The Orioles lineup is nearly set. Barring injuries, it’s pretty safe to project an Opening Day lineup of Chris Davis at first, Jonathan Schoop at second, J.J. Hardy at short, Manny Machado at third, Hyun Soo Kim in left, Adam Jones in center and Matt Wieters catching.
Mark Trumbo will be somewhere. He’ll probably be the DH.
It’s a safe bet the April 4th’s right fielder isn’t currently on the roster though Dariel Alvarez, L.J. Hoes, Nolan Reimold, Joey Rickard and Henry Urrutia will make a counterargument. Jimmy Paredes might, too.
Signing of another right fielder could change the composition of the batting order, but the eight players who should be in it against Minnesota’s Kyle Gibson or Phil Hughes are fairly set.
Who will lead off?
Manager Buck Showalter doesn’t care what you or I think. He’ll go with what seems to be the unconventional.
For years, Brian Roberts was not only the conventional, but the logical leadoff man, but when he wasn’t ready to start the 2012 season, Showalter went with Reimold, and he hit fairly well there until he was hurt.
After much experimenting, Showalter took Nick Markakis out of his comfort zone and surprisingly put him there after the All-Star break. Markakis had been hurt and when he returned, flourished as in the leadoff role.

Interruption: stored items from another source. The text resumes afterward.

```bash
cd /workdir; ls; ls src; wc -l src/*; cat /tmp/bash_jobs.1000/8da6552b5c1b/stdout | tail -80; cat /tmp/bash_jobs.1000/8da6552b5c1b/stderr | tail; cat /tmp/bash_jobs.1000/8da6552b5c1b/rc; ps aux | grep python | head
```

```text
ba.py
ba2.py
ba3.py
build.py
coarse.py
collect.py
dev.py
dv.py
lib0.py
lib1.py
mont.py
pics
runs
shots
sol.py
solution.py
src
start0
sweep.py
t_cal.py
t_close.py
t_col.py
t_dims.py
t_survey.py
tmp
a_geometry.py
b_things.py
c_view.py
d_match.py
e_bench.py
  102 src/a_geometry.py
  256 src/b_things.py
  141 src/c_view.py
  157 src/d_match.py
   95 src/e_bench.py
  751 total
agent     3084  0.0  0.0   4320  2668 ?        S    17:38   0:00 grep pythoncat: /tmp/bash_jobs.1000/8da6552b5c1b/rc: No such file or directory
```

Showalter explained to Markakis that he’d get more at-bats there.
Nate McLouth often hit first after Markakis was hurt in Sept. 2012, and that carried through in 2013. Markakis returned to the leadoff spot a year later, but when he left, Showalter had an uncomfortable choice last year.
In the season’s first month, Alejandro De Aza batted first, but when he struck out too often, Showalter went the unconventional route again, and inserted Machado there.
Machado flourished there, but in September, Showalter moved Reimold back to the top spot. Gerardo Parra got some time there, too.
In 111 games, Machado hit .300 with 23 home runs and a .364 on-base percentage. He’d never walked much in his first three years in the majors, but showed much improved plate discipline. In 21 games in the second spot, Machado hit just .218, but walked more often than he did batting first. He had a .344 OBP.
Machado’s power numbers were great. He hit 35 home runs, and led the team with the fewest stolen bases in the majors, with 20.
He could return to the top of the lineup, but Showalter would rather but him lower in the lineup.
It’s safe to bet that Davis, Hardy, Jones, Trumobo and Wieters will not be leading off.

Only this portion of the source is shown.